Кто из них писал лучше? Да конечно, Трубников. Его стихи были более отточенными, более остроумными, более тонкими и более глубокими по мысли. Колесников работал на публику, хотя и понимал, что это неблагодарное занятие. «Сорвать аплодисменты с полуграмотной толпы может любой дурак, — упрекал товарища Евгений. — Обычно этим он и занимается. А задержать на себе взгляд умного человека — на это уже способен не каждый». Но Трубников мог.

Тем не менее их на равных приняли в Литературный институт на один семинар, где они сразу завоевали популярность. Но к весне над обоими нависла угроза призыва в вооруженные силы.

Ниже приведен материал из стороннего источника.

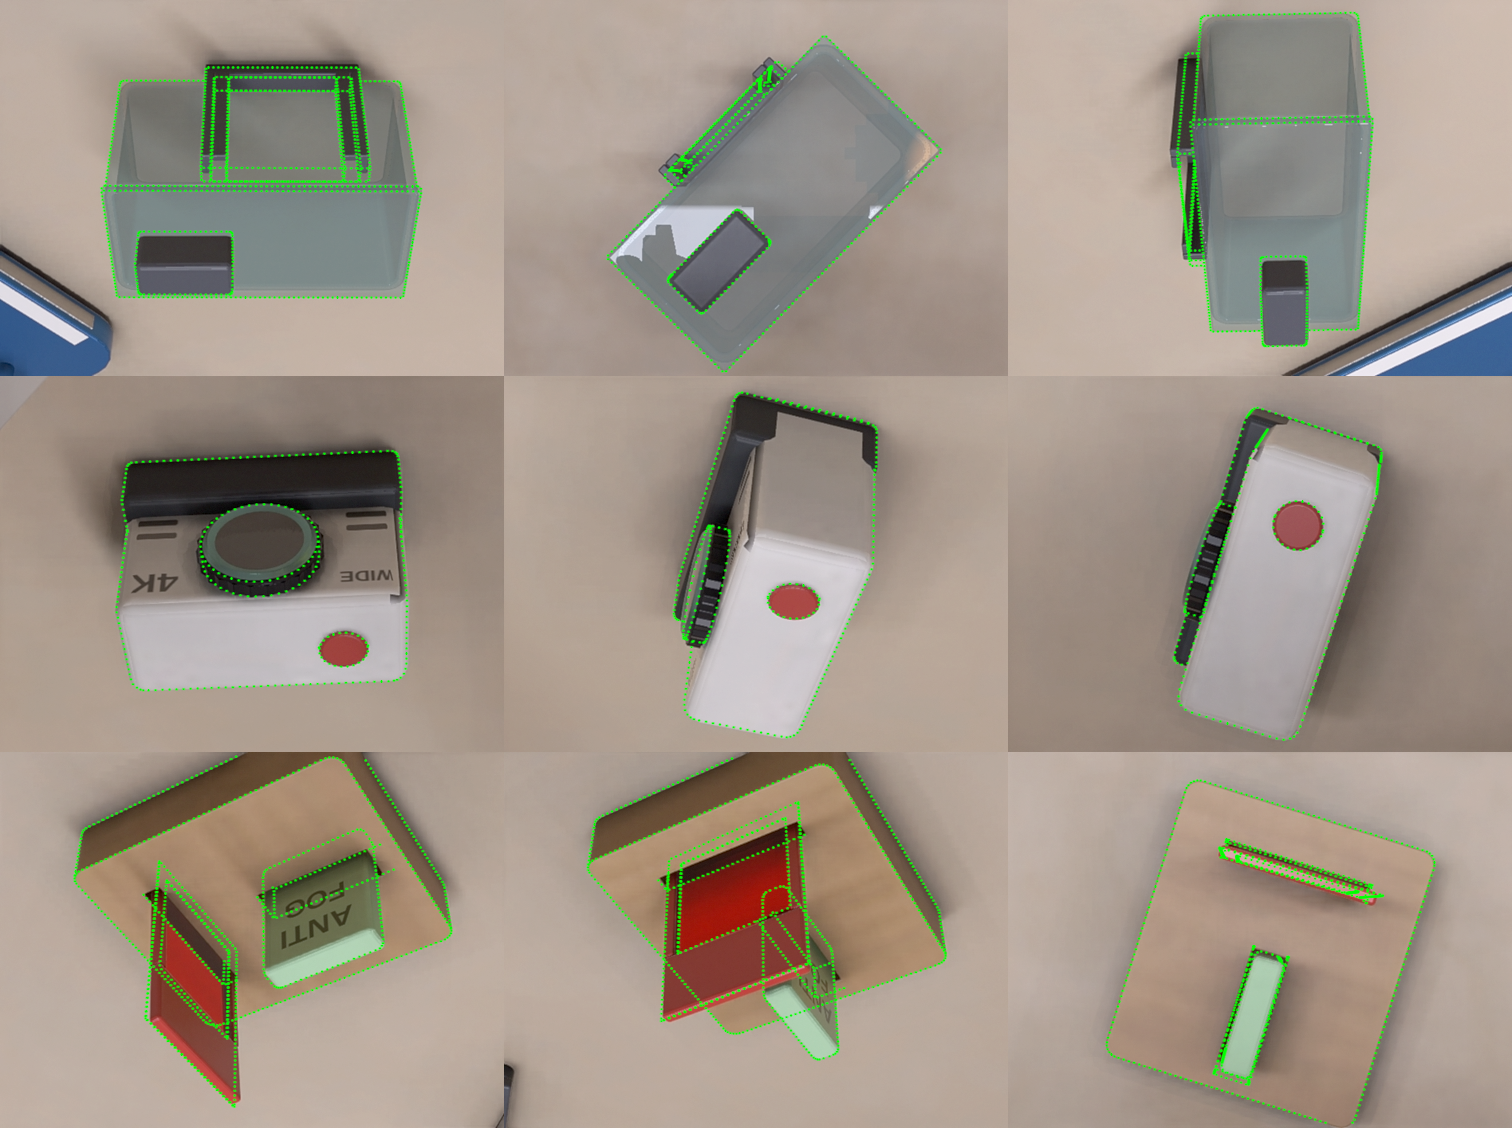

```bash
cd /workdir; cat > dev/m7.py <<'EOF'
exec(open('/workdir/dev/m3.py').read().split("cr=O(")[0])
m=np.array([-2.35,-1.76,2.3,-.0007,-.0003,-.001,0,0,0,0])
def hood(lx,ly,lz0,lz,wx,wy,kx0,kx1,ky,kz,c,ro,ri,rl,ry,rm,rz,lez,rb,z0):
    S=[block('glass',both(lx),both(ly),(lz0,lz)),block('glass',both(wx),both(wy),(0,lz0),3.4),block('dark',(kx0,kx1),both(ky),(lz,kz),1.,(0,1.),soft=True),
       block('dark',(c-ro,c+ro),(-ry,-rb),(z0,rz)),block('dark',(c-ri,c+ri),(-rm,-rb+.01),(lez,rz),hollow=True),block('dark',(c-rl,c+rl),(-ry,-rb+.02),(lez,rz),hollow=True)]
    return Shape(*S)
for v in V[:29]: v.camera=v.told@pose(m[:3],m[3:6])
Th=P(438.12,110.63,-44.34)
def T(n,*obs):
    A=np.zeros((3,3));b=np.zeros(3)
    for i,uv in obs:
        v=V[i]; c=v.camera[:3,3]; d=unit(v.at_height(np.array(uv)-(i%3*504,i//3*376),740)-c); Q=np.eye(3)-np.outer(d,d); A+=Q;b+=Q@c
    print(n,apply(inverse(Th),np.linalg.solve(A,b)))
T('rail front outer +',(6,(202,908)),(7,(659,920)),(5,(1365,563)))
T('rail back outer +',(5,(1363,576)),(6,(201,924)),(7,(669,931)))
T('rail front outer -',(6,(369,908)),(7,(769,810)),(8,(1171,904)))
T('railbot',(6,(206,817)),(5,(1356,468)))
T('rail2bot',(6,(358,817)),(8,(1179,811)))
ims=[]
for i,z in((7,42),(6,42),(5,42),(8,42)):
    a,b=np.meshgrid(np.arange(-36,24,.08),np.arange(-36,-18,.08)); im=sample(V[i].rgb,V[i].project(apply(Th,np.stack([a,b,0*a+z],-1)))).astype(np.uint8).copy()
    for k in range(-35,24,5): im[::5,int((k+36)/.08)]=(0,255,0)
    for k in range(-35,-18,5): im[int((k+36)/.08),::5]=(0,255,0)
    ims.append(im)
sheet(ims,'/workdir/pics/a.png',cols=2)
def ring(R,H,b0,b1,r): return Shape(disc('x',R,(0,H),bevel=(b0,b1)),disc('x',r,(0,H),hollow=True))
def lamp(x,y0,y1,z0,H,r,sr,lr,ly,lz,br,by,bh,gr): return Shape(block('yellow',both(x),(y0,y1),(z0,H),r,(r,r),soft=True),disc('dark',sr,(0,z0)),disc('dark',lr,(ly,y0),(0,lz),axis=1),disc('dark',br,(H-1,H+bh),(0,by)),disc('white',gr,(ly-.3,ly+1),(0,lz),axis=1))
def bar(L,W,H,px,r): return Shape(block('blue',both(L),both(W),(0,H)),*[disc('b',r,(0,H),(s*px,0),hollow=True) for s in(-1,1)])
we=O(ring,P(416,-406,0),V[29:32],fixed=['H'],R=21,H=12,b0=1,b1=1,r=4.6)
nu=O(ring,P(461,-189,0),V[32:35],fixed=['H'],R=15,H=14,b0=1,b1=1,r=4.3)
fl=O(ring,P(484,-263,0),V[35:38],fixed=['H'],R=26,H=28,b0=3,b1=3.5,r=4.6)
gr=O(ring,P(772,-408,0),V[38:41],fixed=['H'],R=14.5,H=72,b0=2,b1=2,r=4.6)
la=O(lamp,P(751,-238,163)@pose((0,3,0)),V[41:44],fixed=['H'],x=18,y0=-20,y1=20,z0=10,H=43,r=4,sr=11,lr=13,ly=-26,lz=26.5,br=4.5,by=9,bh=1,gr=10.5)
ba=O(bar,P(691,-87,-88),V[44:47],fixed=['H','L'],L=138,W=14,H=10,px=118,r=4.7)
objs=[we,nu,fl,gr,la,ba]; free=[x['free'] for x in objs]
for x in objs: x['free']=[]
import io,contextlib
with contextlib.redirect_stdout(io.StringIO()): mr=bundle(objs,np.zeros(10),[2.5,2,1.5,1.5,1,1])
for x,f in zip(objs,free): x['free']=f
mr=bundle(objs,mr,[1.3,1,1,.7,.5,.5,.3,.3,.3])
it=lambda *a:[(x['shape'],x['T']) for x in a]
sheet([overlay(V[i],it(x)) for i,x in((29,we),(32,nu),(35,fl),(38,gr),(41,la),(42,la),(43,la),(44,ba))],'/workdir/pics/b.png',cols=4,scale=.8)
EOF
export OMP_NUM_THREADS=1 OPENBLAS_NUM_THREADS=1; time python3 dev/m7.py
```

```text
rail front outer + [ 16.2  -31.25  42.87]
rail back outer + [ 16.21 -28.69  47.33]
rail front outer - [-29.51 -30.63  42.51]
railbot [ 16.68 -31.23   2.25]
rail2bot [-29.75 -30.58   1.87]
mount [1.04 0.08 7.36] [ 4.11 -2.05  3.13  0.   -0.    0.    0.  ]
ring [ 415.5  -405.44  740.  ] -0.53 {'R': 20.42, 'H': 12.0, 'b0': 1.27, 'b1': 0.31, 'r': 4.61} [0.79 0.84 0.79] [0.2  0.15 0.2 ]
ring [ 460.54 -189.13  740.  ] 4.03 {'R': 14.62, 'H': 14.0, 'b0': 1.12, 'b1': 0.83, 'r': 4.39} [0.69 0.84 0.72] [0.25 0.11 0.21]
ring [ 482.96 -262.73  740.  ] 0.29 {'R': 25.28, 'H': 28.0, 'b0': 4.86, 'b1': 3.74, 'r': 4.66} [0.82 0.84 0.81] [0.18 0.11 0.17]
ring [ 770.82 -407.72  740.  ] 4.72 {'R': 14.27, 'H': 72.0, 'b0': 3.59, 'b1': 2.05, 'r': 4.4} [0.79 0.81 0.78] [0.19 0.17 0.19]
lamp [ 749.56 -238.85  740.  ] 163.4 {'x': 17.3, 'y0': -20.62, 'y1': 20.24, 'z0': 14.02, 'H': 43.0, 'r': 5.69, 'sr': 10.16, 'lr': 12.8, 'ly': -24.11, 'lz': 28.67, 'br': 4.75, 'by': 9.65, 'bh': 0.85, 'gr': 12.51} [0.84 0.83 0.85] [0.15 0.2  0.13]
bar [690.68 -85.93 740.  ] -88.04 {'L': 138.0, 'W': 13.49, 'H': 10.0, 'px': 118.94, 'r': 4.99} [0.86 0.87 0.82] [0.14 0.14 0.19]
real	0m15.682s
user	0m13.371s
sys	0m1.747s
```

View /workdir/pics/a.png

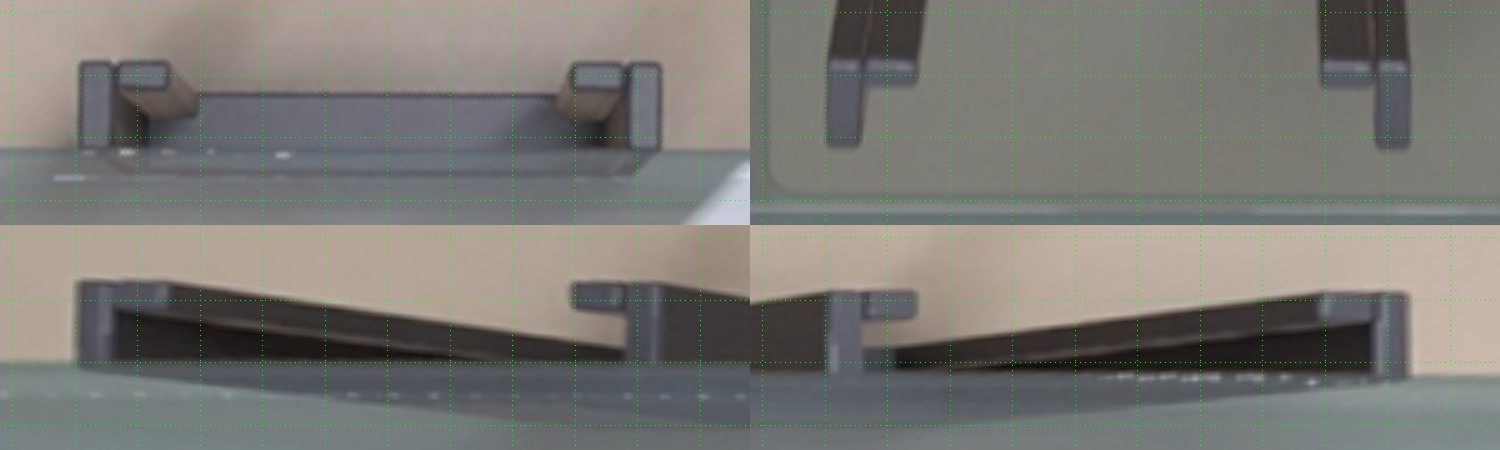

— Что будем делать, Диман? — запаниковал Трубников. — Армия в мои планы не входит.

— В мои — тоже! — почесал затылок Колесников.

Выход подсказал руководитель семинара. Он посоветовал обратиться к ректору. Тот может похлопотать об отсрочке до окончания института. У него с военкоматом договоренность. Одному самому талантливому студенту из семинара обязательно предоставляют отсрочку.

— А двоим?

— Честно говоря, не помню случая, чтобы отсрочку предоставляли двоим, но вы сходите на всякий случай вместе. Если не получится, то сами решите, кто из вас талантливей.

Руководитель улыбнулся и удалился, оставив студентов в чрезвычайной задумчивости. Решили визит к ректору отложить до утра, а в данный момент разойтись по домам и хорошенько раскинуть мозгами. Однако на следующий день Колесников заявил, что ему некогда идти к ректору, что это дело лучше отложить до понедельника. В понедельник Диман снова куда-то помчался, пояснив, что время еще есть. И так тянулось две недели. Потом Колесников неожиданно заболел, и Трубникову ничего не оставалось, как отправиться к ректору одному, но с твердым намерением похлопотать за них обоих. Ректор встретил студента с высоко поднятыми бровями.

— Я уже освободил из вашего семинара одного. Колесникова, кажется. Да, точно! Он приходил две недели назад. Двоих не могу. Извините. В военкомате меня не поймут.

Так и загремел Евгений в артиллерию. Своего закадычного другана он больше в ту весну не видел, но позвонил ему перед отправкой с призывного пункта.

— Что же ты, Диман, так подло поступил?

— Почему подло? — удивился Диман. — Подумаешь, отсрочка. Все равно мне тоже придется служить. Но после института. Я не думаю, что это лучший вариант…

Однако после института Диману служить так и не пришлось. Ему каким-то образом удалось откосить от армии.

За два года Трубников забыл свою обиду, тем более что в армии к нему относились с большим уважением как товарищи чистопогонники, так и командный состав. Его освобождали от нарядов и марш-бросков, от такелажных работ и от всего остального, с чем сталкивается в своей службе артиллерист. И все из-за того, что он виртуозно владел поэтическим словом.